What’s A Muse? by Deb Eve

img_2568Muse, schmooze! I’ve got credit card debt to pay down and an agent impatient for my next proposal. I don’t have the luxury of waiting for some ephemeral muse to inspire me; I’ve got two adolescents hurtling head-on toward college tuitions in the not-too-distant future.

The truth is, I never thought about the concept of a muse. Never imagined that I had some sort of artistic angel sitting on my shoulder. I always just had to write. I did it for years as a hobby. Secretly at first – a closet writer – and then became just a bit more bold, sending off a few pieces here and there. But that was always an afterthought. The writing itself was the thing I felt compelled to do.

When I was a kid, these compulsions would emerge as poems that I’d leave on my parents bed at night. Then later on, the usual angst-filled prose that filled my journals, the occasional love poem dedicated to the heart-throb of the moment. The poetry eventually tapered off. And then came the political and social commentaries – essays and op-ed pieces that I still submit to my local papers and even a few radio commentaries that got aired on our local public radio station. I don’t think it had anything to do with a muse, per se, but these pieces all HAD to be written. When one of these pieces was bubbling up inside of me, I swear, I could go without food, water or sex longer than I could go without writing. Often I’d sit down to write – not even sure what it was I was going to say until the thing I NEEDED to say emerged, perfectly formed on the page.

And then there was the book. People ask why it took so long to write the book. And the real question is, why oh why, against all odds, did I keep at it for as long as I did and not just throw in the towel? And the answer is, I HAD to write this book. It would not let me go. I don’t know … is that a muse?

So now, as I consider my career after THE BOOK I HAD TO WRITE, I wonder what happens next?
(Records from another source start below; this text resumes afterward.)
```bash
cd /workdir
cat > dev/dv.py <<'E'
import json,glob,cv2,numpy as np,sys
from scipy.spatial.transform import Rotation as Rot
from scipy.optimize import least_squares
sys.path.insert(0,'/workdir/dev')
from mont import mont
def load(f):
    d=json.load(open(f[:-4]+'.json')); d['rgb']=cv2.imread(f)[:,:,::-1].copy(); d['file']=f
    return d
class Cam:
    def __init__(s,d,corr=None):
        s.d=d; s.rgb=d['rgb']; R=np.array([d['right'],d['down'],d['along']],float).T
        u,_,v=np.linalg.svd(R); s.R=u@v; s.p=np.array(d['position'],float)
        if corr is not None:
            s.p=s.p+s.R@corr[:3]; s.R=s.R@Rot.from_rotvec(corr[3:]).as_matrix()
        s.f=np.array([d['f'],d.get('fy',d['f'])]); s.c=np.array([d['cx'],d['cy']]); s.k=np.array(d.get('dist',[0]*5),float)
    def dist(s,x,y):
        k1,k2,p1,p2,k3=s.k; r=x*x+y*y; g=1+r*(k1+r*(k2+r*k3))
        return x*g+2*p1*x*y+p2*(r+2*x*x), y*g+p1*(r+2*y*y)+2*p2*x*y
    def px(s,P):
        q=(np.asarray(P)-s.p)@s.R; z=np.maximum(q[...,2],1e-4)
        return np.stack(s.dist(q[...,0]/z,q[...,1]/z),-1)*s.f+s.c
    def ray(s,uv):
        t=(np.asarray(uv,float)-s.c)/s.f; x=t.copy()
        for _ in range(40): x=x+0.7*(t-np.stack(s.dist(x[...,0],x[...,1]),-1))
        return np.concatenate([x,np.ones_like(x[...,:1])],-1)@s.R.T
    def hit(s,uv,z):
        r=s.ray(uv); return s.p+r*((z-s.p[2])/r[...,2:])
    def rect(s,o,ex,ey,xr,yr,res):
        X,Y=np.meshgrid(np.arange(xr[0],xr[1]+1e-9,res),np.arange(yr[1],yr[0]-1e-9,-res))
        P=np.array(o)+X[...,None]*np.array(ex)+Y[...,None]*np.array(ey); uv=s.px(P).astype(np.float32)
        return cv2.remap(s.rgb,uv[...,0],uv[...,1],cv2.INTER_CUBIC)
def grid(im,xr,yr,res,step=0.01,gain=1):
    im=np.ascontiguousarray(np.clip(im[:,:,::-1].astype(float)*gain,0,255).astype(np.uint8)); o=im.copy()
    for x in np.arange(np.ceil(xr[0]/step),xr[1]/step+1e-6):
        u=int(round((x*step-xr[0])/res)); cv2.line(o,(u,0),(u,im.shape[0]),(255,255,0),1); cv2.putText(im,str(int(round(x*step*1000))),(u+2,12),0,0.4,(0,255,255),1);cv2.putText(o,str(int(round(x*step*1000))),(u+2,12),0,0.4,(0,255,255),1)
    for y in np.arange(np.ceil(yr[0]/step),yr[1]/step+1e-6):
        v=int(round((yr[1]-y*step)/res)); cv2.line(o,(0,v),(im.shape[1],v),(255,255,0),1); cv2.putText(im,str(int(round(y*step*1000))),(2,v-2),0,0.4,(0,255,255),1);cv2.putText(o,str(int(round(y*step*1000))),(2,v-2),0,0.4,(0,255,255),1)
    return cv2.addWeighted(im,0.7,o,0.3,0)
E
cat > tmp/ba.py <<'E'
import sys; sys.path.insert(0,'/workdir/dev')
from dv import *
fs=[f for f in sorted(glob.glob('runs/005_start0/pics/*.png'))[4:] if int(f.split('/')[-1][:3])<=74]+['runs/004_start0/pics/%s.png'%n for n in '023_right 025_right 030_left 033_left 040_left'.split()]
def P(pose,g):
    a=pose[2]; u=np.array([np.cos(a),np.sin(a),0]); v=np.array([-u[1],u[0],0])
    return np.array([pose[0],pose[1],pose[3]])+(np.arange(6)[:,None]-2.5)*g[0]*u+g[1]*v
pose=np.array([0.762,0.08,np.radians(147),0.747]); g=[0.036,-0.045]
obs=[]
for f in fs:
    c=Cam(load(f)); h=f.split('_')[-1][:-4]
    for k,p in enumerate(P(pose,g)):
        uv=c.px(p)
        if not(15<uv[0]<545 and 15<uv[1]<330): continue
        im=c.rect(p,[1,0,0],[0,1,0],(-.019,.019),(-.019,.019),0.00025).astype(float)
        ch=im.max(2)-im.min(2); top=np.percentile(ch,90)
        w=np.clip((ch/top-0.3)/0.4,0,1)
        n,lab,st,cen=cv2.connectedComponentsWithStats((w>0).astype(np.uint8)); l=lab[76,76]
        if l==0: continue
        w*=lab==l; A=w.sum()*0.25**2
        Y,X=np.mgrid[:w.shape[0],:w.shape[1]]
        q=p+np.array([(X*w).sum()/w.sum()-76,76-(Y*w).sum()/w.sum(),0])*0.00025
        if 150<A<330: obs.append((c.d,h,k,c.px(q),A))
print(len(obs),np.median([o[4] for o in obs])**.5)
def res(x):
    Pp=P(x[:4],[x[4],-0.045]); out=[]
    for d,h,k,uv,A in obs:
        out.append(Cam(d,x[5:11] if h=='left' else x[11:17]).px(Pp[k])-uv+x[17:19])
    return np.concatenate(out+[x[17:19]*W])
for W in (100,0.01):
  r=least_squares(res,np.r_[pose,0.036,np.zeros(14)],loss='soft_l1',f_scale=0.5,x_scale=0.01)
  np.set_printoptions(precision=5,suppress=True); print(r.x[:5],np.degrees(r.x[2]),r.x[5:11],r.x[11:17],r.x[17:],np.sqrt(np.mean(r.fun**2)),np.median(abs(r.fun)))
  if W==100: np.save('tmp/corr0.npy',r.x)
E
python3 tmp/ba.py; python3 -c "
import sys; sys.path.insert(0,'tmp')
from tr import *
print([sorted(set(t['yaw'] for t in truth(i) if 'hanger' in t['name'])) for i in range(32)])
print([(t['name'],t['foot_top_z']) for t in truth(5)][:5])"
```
Oh, there are books brewing – four or five of them in various stages (and yes, if my agent is reading this, the proposal for Book 2 is first among them). But this is an unfamiliar feeling for me: writing without that urgency of something that I just have to write.

Unless of course, you consider the bills, the kids’ college tuitions and the like. I don’t know. That can be my muse?

Gotta get to work now.
~Deb Eve

4 Replies to “What’s A Muse? by Deb Eve”

  1. It’s funny–I think we’re all a bit skeptical about “the muse.” I guess we’ve learned the hard way that waiting for inspiration to tap you on the shoulder means your book doesn’t get done by the deadline…

  2. I know that “gotta write this” feeling, Eve, and it has been tempered of late, for me. I don’t think the urgency is gone so much as that fire is cooled off by knowing how much work is ahead, in revision, fine-tuning. As a teen-ager, I’d tear off for the typewriter and pound away, certain that what I had was instantly brilliant. Now, I still get great ideas, but I’m well aware of all the ways those ideas can go awry!

  3. I think you’ve got a muse hidden somewhere inside you, Eve. Otherwise, you wouldn’t have written such an insightful book. Now get to work on Book 2!